In order to assess the risk of infection after oncologic TJA this article focuses on specific issues regarding PJI in orthopaedic oncological implant surgery, aiming to give directions for the prevention, diagnosis and treatment of PMI.

Prevention

Antibiotic prophylaxis

Perioperative prophylactic antibiotic treatment has proven to be effective in reducing the risk of PJI after regular TJA from 5% to 1% when one preoperative dose and two postoperative doses of prophylactic antibiotics are administered within the first 24 hours after TJA (10). In oncologic TJA it is clinical practice in many hospitals to administer prophylactic antibiotics longer than 24 hours after TJA (up to 5 days). This is in line with the conclusions of a systematic review conducted by Racano et al. which showed that extended postoperative antibiotic prophylaxis can reduce the risk of PMI from 13% to 8% (8). Limitations of this review are the variety and inconsistency of antibiotics administered, lack of a clear definition of PMI, and low level of evidence of the included studies (8). These results emphasize the heterogeneity in the orthopaedic oncology patients compared to conventional orthopaedic patients, which indicates that various antibiotic prophylaxis strategies may be required. Thereby, it demonstrates the importance of composing evidence-based guidelines for antibiotic prophylaxis in oncologic orthopaedic surgery. Currently, an international multicentre study is performed to compare the effect of prophylactic antibiotic duration of 24 hours versus 5 days after oncologic TJA (PARITY study) (11). The results of this study may provide sufficient evidence on the appropriate duration of antibiotic prophylaxis.

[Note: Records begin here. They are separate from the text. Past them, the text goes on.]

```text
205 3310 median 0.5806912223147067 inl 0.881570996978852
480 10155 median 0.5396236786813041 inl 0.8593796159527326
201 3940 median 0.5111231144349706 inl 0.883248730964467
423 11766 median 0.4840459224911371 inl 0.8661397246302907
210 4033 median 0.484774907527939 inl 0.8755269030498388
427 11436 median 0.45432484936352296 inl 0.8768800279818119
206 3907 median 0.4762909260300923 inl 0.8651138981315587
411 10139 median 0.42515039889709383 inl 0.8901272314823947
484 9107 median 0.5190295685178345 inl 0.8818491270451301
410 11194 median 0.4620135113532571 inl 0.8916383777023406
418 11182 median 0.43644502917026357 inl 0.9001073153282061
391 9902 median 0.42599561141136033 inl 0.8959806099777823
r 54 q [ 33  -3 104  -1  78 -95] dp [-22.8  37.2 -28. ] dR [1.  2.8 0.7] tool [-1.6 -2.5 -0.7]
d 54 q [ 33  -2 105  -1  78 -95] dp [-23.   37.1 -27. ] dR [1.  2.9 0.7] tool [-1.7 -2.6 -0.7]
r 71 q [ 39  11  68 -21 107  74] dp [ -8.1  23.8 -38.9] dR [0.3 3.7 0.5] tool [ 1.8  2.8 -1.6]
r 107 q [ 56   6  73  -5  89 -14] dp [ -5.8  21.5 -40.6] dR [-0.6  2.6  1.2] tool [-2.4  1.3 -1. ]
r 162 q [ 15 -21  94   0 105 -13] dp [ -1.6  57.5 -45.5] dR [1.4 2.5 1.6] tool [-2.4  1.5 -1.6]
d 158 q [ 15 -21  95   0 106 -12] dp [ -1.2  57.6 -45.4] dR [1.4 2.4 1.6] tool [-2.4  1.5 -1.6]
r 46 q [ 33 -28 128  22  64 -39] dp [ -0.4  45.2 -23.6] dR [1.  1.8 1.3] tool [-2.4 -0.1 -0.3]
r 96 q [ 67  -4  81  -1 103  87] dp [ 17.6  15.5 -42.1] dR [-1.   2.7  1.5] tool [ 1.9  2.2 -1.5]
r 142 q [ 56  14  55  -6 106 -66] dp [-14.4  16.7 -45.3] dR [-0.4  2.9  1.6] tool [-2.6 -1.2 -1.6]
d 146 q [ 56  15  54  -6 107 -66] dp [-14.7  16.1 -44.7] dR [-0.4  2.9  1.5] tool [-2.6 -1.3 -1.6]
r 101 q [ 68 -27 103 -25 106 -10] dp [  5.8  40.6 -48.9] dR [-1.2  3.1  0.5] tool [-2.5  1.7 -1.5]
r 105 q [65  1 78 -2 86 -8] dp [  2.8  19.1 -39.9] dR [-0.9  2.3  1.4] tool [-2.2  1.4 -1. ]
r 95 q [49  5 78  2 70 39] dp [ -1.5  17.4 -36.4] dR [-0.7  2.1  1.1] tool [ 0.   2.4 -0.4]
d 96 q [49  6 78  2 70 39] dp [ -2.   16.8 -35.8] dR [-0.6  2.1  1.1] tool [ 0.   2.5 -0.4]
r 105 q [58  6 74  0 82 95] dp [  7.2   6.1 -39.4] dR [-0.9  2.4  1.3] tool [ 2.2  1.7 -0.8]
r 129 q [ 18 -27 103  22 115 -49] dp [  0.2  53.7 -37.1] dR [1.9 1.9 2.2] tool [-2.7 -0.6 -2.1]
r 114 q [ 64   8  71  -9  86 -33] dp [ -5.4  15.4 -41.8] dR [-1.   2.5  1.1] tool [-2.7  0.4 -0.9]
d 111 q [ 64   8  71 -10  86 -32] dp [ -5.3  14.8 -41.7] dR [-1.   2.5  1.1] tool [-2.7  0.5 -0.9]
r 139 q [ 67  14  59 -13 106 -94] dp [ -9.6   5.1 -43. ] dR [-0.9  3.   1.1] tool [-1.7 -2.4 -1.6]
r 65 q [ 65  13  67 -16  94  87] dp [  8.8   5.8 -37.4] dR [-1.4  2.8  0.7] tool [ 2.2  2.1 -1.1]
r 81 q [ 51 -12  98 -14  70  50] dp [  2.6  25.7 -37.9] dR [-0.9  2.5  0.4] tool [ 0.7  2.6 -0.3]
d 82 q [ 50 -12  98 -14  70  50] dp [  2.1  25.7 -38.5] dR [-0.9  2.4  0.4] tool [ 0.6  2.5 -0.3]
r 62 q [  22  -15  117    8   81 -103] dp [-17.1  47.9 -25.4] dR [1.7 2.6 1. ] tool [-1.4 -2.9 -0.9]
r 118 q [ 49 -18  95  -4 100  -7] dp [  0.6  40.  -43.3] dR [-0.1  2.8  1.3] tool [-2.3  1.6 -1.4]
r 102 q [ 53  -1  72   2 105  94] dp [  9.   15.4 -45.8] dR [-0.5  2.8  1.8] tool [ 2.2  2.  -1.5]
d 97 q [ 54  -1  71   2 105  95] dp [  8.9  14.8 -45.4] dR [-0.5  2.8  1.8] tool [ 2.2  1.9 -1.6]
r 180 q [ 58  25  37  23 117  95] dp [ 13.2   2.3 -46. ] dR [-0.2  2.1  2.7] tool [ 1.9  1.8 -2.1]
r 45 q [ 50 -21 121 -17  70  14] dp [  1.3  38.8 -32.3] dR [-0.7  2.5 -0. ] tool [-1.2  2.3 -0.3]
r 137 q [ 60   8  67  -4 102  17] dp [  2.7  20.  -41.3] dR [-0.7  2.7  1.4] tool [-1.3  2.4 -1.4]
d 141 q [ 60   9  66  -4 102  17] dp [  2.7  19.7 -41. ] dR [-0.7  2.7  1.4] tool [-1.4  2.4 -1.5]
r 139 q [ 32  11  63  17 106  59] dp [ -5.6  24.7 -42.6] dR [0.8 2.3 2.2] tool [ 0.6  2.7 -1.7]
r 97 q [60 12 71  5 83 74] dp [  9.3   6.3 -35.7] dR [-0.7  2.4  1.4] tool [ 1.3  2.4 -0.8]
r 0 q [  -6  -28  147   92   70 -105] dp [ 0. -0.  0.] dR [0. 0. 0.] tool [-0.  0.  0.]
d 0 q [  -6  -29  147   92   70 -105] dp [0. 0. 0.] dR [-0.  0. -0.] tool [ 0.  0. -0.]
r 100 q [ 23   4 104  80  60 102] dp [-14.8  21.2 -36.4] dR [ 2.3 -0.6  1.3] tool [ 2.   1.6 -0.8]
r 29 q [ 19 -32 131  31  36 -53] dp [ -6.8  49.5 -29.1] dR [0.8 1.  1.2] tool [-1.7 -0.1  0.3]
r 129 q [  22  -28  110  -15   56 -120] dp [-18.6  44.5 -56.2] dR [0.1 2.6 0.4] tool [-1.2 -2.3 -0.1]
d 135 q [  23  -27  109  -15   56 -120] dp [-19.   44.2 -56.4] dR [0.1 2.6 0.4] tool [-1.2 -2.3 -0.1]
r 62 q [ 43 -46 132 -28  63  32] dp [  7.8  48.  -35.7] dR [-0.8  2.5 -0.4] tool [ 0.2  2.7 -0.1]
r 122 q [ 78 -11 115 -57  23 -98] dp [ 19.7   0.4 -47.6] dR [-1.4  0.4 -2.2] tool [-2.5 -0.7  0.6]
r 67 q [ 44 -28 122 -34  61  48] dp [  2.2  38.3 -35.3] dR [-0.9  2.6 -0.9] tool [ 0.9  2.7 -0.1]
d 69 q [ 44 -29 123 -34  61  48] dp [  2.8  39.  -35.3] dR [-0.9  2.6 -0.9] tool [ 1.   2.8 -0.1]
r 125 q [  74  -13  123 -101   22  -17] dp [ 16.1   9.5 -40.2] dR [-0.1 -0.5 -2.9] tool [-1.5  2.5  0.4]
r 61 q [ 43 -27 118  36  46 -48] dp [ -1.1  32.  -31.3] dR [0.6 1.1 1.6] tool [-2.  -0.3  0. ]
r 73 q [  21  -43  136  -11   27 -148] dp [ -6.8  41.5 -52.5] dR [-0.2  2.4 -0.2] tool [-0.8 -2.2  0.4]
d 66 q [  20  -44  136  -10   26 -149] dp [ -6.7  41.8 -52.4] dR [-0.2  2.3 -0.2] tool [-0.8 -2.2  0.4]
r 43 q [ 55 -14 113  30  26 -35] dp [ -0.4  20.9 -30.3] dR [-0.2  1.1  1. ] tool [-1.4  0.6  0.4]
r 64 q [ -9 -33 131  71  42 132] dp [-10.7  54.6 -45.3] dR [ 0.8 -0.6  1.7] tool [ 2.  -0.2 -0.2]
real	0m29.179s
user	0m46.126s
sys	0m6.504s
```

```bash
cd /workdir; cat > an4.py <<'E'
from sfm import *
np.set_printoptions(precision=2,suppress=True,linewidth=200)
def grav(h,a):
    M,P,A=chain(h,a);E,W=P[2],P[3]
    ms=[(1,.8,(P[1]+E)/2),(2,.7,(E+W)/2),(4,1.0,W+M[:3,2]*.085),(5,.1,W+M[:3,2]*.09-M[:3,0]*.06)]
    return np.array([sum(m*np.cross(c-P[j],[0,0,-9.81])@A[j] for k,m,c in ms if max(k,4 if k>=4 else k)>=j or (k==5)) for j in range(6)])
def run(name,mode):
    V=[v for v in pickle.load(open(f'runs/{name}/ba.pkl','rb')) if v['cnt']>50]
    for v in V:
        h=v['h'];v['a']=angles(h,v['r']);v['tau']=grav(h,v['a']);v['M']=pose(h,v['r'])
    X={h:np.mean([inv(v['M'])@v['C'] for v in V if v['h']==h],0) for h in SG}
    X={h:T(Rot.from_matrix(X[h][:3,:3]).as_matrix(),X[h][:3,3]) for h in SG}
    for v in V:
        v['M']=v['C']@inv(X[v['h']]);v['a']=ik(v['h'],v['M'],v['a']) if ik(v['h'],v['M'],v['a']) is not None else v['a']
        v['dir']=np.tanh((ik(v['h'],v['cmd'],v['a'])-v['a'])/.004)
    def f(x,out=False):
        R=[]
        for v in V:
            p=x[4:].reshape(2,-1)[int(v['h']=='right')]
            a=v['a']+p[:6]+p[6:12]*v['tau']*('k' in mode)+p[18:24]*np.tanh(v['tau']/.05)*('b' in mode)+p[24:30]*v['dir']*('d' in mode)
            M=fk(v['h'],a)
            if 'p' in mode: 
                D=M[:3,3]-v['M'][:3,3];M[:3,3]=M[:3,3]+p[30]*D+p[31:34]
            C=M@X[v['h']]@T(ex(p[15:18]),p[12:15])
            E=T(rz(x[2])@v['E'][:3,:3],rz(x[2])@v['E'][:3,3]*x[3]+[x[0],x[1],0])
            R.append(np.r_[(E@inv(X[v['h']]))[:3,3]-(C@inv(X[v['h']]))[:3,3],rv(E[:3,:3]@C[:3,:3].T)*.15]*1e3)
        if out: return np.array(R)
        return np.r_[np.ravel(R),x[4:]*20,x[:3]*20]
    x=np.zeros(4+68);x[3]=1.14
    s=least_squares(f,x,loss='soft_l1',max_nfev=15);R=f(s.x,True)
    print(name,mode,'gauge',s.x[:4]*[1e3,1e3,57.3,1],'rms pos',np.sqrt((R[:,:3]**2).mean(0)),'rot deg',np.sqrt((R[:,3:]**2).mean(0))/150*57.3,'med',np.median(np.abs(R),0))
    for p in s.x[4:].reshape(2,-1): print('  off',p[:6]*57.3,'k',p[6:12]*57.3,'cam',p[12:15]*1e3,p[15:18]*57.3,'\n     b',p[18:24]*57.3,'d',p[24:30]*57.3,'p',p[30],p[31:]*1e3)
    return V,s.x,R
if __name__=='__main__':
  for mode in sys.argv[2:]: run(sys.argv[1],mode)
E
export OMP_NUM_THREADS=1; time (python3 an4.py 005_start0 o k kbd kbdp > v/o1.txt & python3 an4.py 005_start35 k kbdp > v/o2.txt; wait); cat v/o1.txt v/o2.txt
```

A different method of administering antibiotic prophylaxis is soaking the endoprosthesis and/or allograft in antibiotic or antiseptic solutions before implantation. This soaking could result in a reduced infection rate by releasing local antimicrobials and thereby diminishing the bacterial load on the implant prior to implantation. However, only few studies have been conducted to evaluate the effectiveness of this type of prophylaxis. Therefore, implementation of soaking as standard antibiotic prophylaxis remains debatable (12).

Endoprosthetic coatings

The use of endoprosthetic coatings is an effective preventive measure for PMI. Endoprosthetic coatings provide a technique for the local delivery of antibiotics or antiseptics and show promising results in in vitro studies (13). These coatings can prevent bacterial colonization and promote ingrowth of the TJA, which is especially important in the application of cementless implants. Recent studies investigated the efficacy of silver coatings (14). Silver coatings possess bactericidal properties operating by disrupting the cellular membrane of microorganisms and preventing DNA formation. Several studies reported a decrease of 50% in the prevalence of PMI when using a silver coating compared to uncoated TJAs (15,16). Hardes et al. showed that silver levels remained present in the serum up to 24 months after implantation of the silver coated TJA, but despite this finding no adverse local tissue reactions or systemic toxicity were reported (17). Bosetti et al. determined the silver concentration in drains and seroma in patients with a silver coated megaprosthesis. Local argyria occurred in 23% of patients, independent of the silver concentration. No systemic toxic reactions to silver have been reported (18). Although results regarding silver coated prosthesis are promising, additional prospective studies are needed to confirm the effectivity of silver coated TJAs in oncology patients.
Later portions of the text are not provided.